La Legge di Lidia Poët è uno degli esperimenti produttivi più riusciti della serialità italiana recente. Prodotta da Groenlandia (Matteo Rovere) e diretta da Rovere stesso e Letizia Lamartire (Baby, Il divin codino), la serie creata da Guido Iuculano e Davide Orsini porta infatti sullo schermo una scommessa grandissima: quella di realizzare un procedural leggero ma di ispirazione storica, che adatti una vicenda local, totalmente italiana (la storia vera di Lidia Poet, prima avvocata d’Italia), senza rinunciare tuttavia ai linguaggi più contemporanei della serialità straniera (Enola Holmes in primis). Il risultato è una serie di grande respiro produttivo, insieme strutturata per essere seguita sia in singole puntate (ognuna porta a compimento un caso specifico) che nella sua interezza, semplice e facile da seguire ma non per questo banale, scritta con grande intelligenza da un folto team di sceneggiatori (Guido Iuculano, Davide Orsini, Elisa Dondi, Daniela Gambaro, Paolo Piccirillo).

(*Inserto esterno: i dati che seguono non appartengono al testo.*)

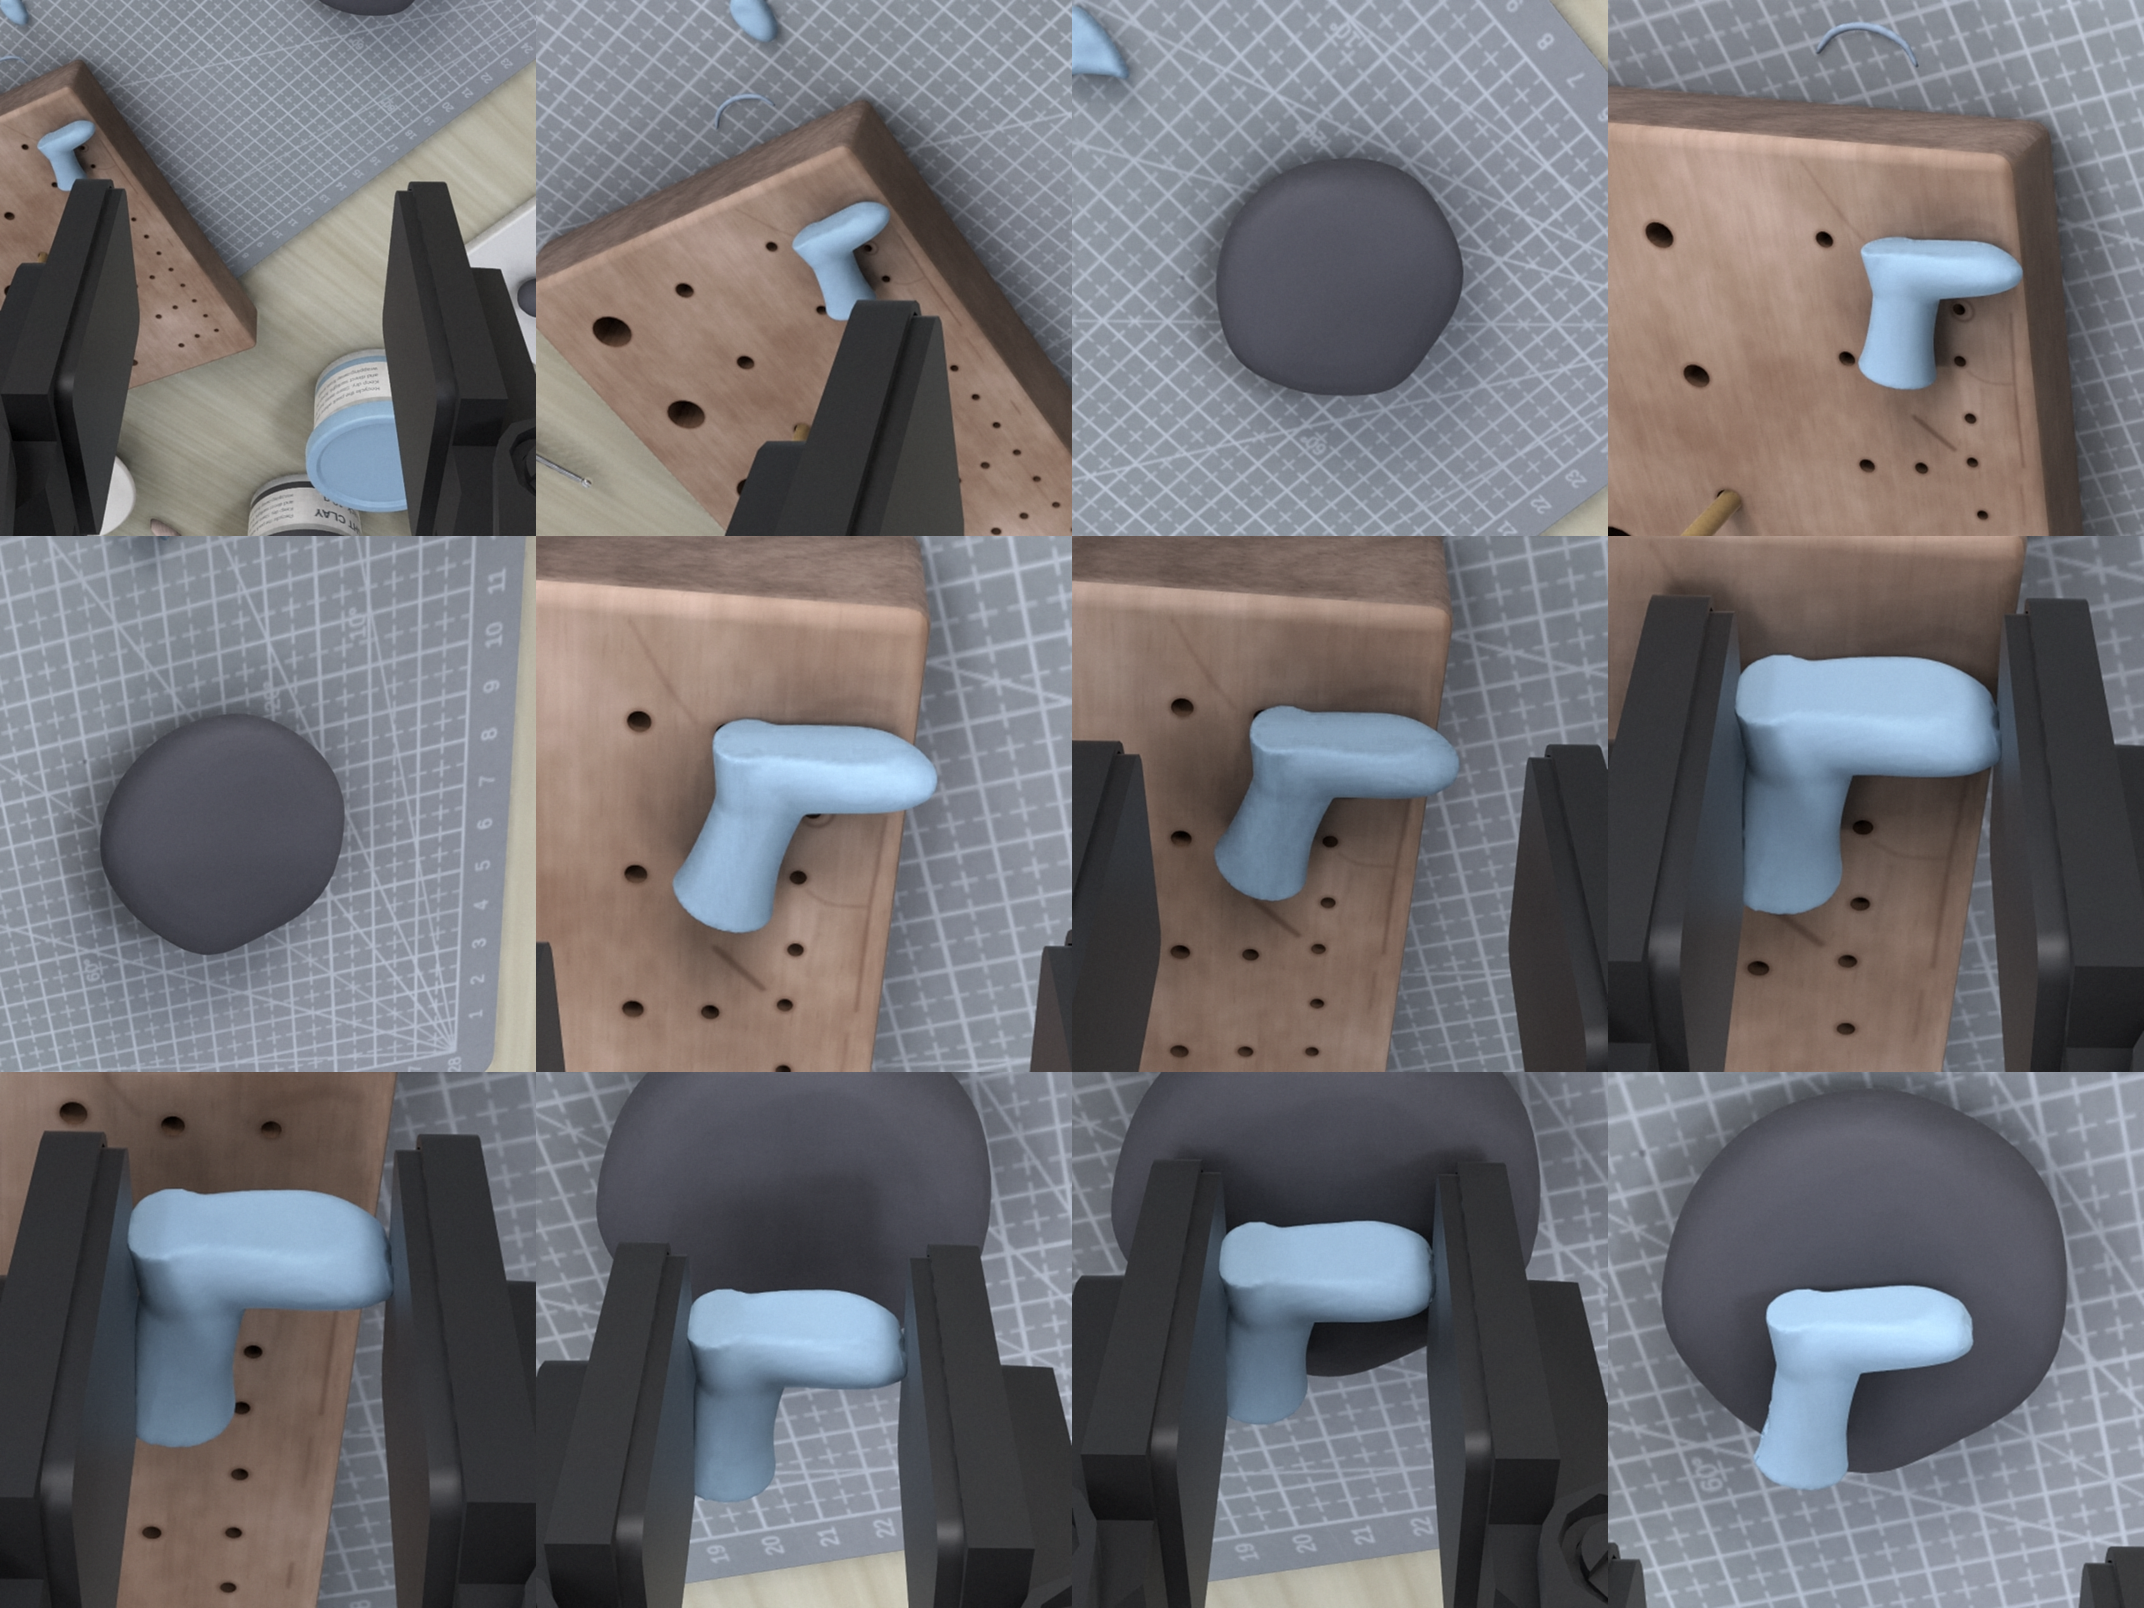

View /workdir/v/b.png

La prima avvocata d’Italia

Ambientata nella Torino di fine Ottocento, quella del Regno d’Italia, quando la Mole Antonelliana era ancora in costruzione (e lo si vede bene dai piani d’ambientazione che costellano le puntate), La Legge di Lidia Poët ha indubbiamente come suo obiettivo quello di presentare uno “strong female character”: quello di Lidia Poët, prima avvocata d’Italia ed esempio di un femminismo ante literream, donna indipendente, ironica e coraggiosa che appartiene a una parte di storia italiana ai più poco nota e che difatti viene fatta interpretare da uno dei volti giovani più popolari dell’audiovisivo italiano: Matilda De Angelis. La Legge di Lidia Poët segue quindi il percorso della dottoressa Poët dal momento in cui viene dichiarata illegittima - perché donna - la sua iscrizione all’albo degli avvocati, impedendole di esercitare la professione: Lidia però, ovviamente, non si dà per vinta, e assieme all’aiuto del fratello Enrico Poët (Pier Luigi Pasino), anch’egli avvocato, e ad una massiccia dosse di intelligenza e testardaggine comincia ad esercitare la professione aiutando Enrico nei suoi casi sotto la falsa etichetta di “assistente”. Mentre prepara il suo ricorso per ribaltare le conclusioni della Corte, Lidia affronta quindi diversi casi grazie anche all’aiuto di Jacopo Barberis (Eduardo Scarpetta), un misterioso giornalista e… suo cognato, con cui è costretta a dividere la casa assieme al resto della famiglia (il fratello, sua moglie e la loro figlia).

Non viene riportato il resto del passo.